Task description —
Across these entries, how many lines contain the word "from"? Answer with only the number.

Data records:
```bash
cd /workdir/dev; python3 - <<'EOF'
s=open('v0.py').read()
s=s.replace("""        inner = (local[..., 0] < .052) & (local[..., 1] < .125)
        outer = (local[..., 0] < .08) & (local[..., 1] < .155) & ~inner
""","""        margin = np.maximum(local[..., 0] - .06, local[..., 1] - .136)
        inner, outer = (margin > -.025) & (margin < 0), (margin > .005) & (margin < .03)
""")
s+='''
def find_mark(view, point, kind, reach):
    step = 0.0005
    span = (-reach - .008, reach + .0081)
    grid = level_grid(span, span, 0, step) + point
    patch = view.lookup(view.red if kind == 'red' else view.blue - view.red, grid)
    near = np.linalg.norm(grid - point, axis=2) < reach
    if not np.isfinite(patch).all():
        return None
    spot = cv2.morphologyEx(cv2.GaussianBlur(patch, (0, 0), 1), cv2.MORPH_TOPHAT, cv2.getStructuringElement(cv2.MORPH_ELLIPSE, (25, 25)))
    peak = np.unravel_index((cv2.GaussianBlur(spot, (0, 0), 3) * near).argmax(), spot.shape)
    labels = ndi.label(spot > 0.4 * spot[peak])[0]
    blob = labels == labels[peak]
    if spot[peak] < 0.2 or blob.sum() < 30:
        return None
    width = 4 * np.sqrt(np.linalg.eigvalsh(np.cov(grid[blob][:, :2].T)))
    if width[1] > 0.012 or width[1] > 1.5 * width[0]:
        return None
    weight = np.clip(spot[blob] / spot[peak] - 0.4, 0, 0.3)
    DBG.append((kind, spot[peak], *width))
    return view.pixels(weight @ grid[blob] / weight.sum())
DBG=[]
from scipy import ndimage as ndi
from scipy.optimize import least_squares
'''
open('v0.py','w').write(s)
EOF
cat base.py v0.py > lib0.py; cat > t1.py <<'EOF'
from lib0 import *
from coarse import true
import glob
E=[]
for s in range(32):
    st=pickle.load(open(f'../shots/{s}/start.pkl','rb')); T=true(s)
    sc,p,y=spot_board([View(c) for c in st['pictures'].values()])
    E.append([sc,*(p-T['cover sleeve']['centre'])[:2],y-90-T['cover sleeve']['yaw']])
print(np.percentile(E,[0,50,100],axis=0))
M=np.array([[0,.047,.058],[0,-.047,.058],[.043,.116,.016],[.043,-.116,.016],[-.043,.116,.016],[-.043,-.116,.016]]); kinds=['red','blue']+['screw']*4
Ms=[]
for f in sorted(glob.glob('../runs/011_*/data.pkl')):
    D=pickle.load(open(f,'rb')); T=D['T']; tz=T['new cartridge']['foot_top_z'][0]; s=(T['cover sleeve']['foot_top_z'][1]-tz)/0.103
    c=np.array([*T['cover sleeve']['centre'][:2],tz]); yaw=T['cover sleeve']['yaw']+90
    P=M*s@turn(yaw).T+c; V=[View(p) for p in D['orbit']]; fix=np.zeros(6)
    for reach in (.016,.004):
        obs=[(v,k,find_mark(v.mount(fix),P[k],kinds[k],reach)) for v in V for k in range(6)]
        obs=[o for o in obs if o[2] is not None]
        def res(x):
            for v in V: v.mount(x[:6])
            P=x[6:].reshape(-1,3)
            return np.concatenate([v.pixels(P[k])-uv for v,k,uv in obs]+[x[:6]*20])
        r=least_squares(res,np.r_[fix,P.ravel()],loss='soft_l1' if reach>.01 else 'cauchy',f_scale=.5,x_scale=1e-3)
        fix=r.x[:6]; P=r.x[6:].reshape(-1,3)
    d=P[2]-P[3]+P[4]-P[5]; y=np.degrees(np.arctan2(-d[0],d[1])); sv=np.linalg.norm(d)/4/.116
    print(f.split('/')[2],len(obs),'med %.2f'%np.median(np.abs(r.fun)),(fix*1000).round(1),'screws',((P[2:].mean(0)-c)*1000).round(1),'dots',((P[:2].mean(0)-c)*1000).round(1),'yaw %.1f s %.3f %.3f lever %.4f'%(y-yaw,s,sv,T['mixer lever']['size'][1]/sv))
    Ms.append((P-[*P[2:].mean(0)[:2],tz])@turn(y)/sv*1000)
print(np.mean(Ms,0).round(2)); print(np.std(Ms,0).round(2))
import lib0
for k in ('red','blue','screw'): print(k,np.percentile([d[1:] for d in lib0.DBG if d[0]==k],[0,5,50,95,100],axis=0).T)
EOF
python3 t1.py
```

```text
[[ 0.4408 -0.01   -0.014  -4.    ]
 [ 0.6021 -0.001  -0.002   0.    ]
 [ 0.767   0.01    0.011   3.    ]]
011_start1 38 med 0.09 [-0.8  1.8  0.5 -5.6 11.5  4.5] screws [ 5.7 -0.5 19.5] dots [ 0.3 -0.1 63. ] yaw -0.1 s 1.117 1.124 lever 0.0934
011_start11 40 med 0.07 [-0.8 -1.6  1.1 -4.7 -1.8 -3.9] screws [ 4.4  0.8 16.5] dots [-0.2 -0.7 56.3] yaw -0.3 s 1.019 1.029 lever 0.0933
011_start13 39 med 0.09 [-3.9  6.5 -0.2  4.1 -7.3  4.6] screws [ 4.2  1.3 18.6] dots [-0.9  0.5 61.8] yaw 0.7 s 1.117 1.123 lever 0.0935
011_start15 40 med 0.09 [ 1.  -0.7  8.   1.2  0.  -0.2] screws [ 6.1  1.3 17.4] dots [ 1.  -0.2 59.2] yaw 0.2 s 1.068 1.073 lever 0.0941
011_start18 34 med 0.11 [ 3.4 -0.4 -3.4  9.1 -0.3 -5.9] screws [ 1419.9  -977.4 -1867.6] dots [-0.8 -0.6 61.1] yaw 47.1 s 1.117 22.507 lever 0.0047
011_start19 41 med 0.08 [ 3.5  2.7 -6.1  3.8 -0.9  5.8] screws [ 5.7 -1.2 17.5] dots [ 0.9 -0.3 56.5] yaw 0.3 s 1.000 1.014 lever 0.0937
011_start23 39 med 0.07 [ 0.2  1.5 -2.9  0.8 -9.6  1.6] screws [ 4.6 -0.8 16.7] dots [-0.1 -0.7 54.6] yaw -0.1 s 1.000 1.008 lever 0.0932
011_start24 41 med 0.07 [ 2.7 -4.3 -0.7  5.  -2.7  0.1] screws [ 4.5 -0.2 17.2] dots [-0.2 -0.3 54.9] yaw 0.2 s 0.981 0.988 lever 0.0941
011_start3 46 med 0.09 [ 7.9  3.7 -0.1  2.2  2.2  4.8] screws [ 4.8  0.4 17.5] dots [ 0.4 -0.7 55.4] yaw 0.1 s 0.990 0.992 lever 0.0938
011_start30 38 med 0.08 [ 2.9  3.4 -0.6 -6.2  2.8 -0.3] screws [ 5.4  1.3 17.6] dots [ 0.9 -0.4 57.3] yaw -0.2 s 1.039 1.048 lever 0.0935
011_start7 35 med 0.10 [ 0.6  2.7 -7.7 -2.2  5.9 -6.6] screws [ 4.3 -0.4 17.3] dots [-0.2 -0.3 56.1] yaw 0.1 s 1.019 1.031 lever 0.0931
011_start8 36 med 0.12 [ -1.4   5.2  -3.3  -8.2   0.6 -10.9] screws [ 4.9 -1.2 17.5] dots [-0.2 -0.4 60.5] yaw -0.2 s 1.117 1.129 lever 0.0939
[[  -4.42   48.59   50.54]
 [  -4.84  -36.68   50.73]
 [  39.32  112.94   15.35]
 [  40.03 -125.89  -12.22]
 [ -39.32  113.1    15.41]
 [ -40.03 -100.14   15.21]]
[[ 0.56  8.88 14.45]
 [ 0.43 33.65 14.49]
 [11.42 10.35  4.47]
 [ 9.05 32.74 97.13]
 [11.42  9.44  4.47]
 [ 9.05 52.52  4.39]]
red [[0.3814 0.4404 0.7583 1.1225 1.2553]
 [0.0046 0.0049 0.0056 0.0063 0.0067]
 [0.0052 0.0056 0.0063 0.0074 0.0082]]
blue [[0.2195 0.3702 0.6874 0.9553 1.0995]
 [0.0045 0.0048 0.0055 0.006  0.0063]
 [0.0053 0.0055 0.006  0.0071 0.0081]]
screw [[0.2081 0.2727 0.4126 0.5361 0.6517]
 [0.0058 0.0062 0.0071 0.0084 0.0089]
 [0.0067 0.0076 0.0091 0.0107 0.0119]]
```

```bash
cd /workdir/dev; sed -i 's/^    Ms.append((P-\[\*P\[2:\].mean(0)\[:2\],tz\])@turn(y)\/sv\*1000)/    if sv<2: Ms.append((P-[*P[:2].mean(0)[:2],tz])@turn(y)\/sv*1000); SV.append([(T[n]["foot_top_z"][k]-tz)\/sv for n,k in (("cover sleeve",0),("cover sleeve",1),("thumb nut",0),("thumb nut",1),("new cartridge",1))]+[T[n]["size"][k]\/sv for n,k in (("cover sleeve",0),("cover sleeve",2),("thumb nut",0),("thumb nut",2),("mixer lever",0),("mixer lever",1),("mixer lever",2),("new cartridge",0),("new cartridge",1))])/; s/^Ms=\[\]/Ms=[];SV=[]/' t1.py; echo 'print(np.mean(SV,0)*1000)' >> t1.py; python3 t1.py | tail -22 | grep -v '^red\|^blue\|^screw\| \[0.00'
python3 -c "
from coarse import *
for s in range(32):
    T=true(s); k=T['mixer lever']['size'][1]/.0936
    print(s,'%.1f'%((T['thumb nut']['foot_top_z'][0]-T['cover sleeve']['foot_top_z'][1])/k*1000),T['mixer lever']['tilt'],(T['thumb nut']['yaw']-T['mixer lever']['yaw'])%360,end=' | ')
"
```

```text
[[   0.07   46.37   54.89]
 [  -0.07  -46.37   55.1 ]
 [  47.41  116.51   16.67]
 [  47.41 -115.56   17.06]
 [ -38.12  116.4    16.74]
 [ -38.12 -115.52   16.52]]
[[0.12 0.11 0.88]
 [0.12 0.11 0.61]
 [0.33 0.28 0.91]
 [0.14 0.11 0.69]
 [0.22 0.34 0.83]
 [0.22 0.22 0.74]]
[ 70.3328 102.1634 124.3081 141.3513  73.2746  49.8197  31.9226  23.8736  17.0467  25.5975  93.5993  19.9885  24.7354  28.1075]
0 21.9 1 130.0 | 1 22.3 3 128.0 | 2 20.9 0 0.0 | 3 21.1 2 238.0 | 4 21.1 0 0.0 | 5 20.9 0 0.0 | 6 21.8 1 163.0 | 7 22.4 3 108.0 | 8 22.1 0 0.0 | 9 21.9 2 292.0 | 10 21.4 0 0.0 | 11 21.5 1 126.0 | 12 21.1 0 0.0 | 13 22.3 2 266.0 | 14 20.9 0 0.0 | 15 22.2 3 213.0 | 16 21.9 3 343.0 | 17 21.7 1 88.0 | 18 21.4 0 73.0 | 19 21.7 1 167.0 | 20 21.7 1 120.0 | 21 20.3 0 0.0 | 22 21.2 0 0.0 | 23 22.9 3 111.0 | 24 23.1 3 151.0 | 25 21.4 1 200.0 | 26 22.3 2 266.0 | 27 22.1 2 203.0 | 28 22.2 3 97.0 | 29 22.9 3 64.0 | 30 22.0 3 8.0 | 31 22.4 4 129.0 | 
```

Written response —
5